This weekend, the family and I went up to spend time with BW's parents in Akron. It had been a while since we were all up there together, and the kids hadn't seen Rhonda for several weeks (an unusually long stretch of time). I had a very productive writing weekend because of it-- when we're in Akron, it's almost a mini-vacation for me. We lounge about, the kids have two extra sets of eyes on them almost constantly, and all of the normal distractions are absent. It's a real delight!
Adding to the mini-vacation is my attempt to fast from Facebook for lent. I've never made a serious effort to sacrifice something during the season of lent in an effort to turn my heart and mind to the things of God. When I began to think about the value of this exercise, Facebook came to mind immediately. Beyond the lexulous playing and photo uploads, I am a loiterer. I hang out on Facebook. When I feel the slightest twinge of boredom or distraction coming on, I indulge, and of all things, it was the highest on the list of personal indulgences or addictions. Like many shakings-free of addictive substances, it is a painful, difficult divorce, but also a fruitful one. Prune, prune, prune, and watch the new growth. Already I'm seeing some of the value of my abstaining from Facebook and focusing on God and other quality endeavors. Take out the space filler and fill it with something worthy of occupancy!
All of that to say, I'll probably return to Facebook at the end of this season, hopefully with a firm grasp on self-control and resistance. :)
I've read several good books lately and finished up two this weekend (no Facebook...). Over on Finding Gemstones, I blogged about The Red Tent by Anita Diamant. Great story. Our book discussion group at church met to talk about it last night, and I thought the conversation was excellent. I just finished Velvet Elvis by Rob Bell, too, and found it to be a very refreshing, easy read. While it wasn't earth-shattering for me, I could see how some folks would find it revolutionary. Probably because I've read a lot of books like it, I'm not as blown away, but nevertheless it was a good read, and I'm glad I picked it up (for free on Kindle).

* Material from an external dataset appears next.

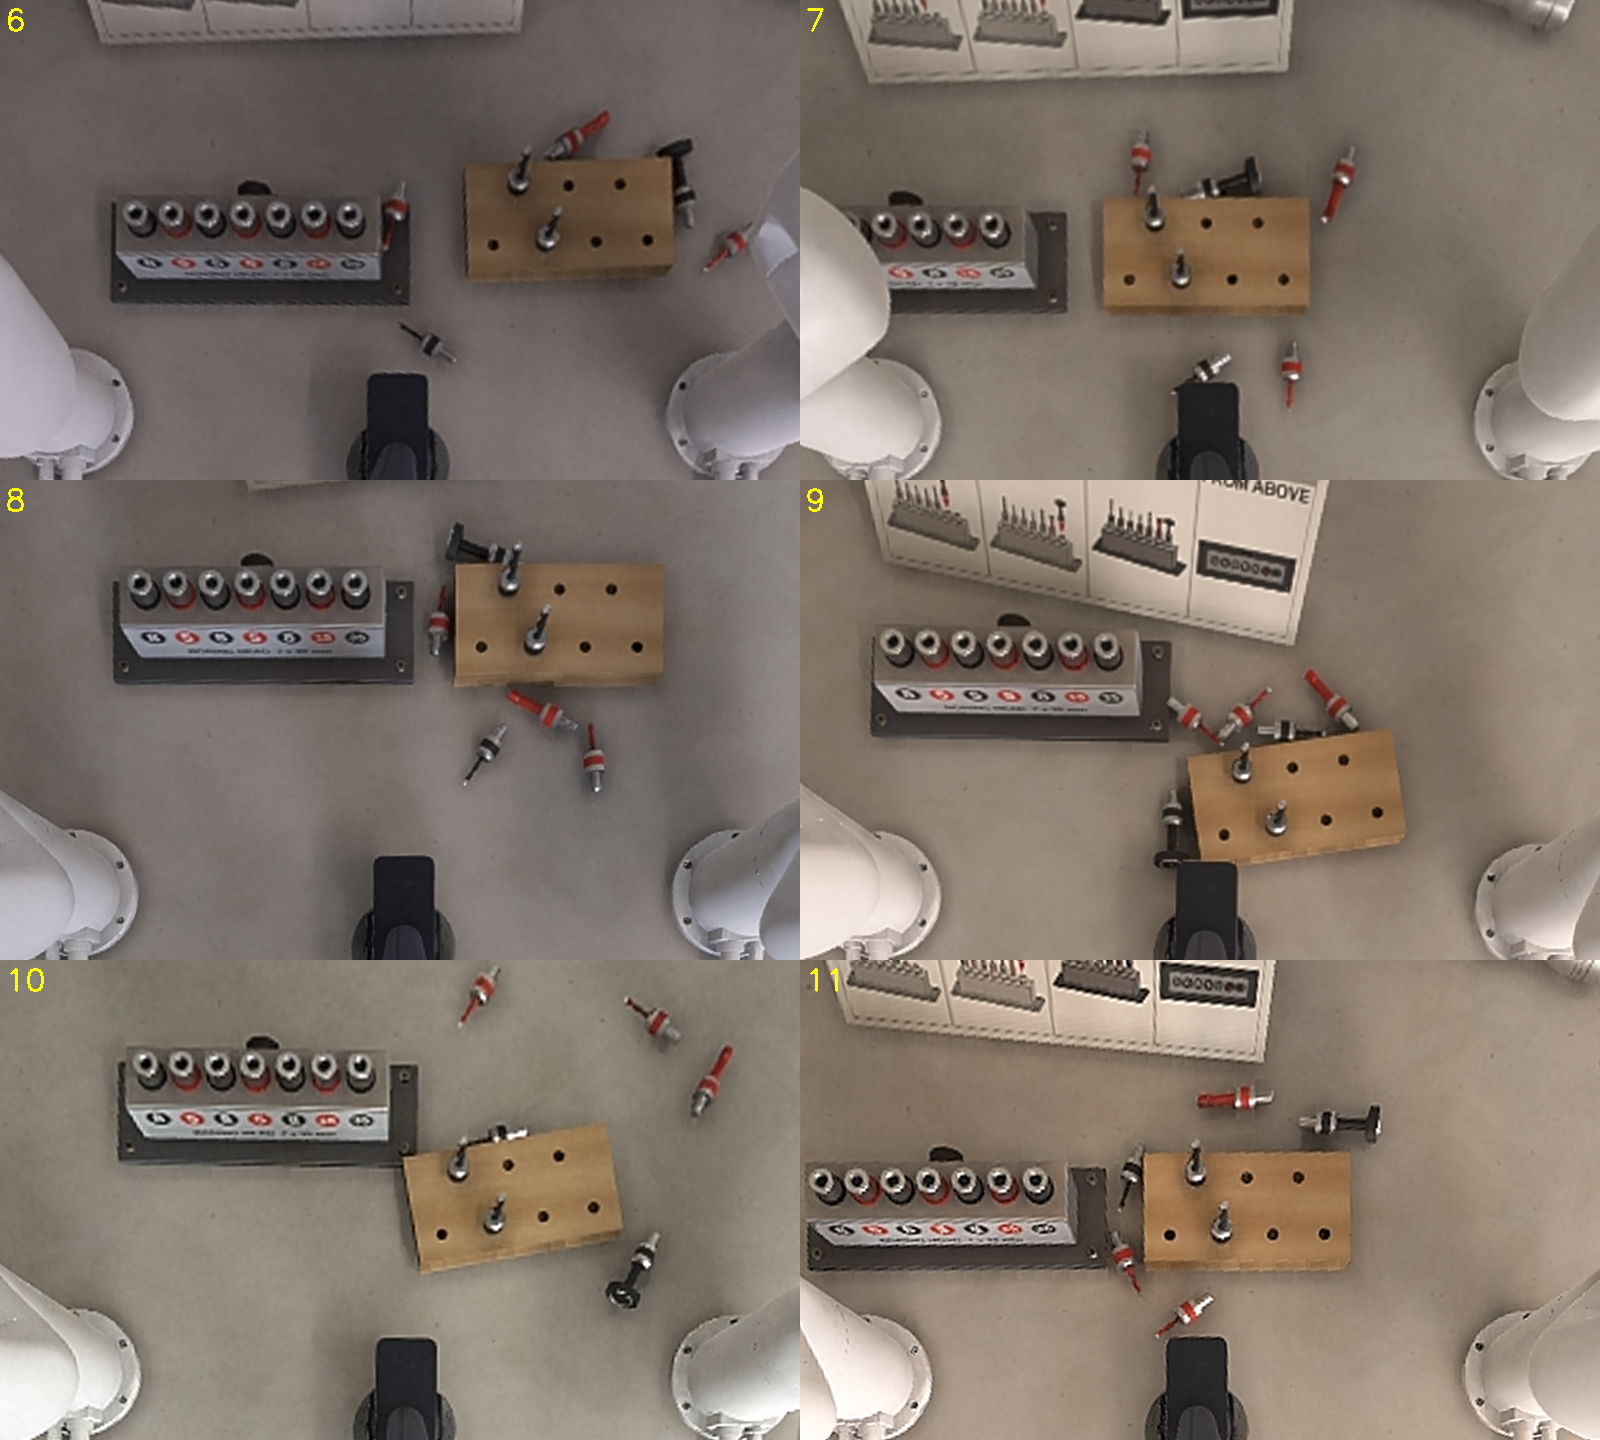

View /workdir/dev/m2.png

Ever since Key West, I don't think I've read much in the way of published poetry, so at the urging of my pal Michael, I went to the library on Friday and took out the collected poems of Theodore Roethke and The Wild Iris by Louise Gluck: a Pulitzer prize-winning collection. I read Gluck this weekend, and wow, I am sorry I haven't read her earlier. She was fantastic. Lyrical and haunting and inspirational and inquisitive and accusatory (is that a word?)... all fantastic. I read it all the way through once and now look forward to sampling poems here and there, really absorbing her work.
Besides some real good reading, I got a lot of real good writing time in as well. Besides doing some revisioning, I wrote a couple new pieces and pulled together another manuscript for a chapbook competition. We'll see what comes of it-- maybe nothing, right? But at least it is going out. I revised the full-length manuscript too, adding in some of my newer poems and doing a little reordering. It is a good, and healthy, feeling to not be in a terrible rush to publish a book. I am not too impatient (though always a little) for results.
I continue to roll over the ideas from a few months ago about the purpose of writing and the "why I write" question, and I think I've settled somewhere in the middle. I write for my own personal exploration of truth and circumstances (not quite pomp and circumstance), and after that, if the external world wants to read what I've written, I want to put it out there. So along those lines of thinking, I am wondering if there are those who would want to receive poems I've written or am working on, and if so, drop me an email or leave a comment with your email address, and I'll start a little list for those who like my work and want to read my work in progress. I can't promise brilliance. Because I don't have it. But maybe something I write will move you in some way. Or at least leave you with a feeling. Or a thought. Or a frown. Or confusion. Hopefully not confusion.
On that happy note, I'll conclude the night. Time to sleep!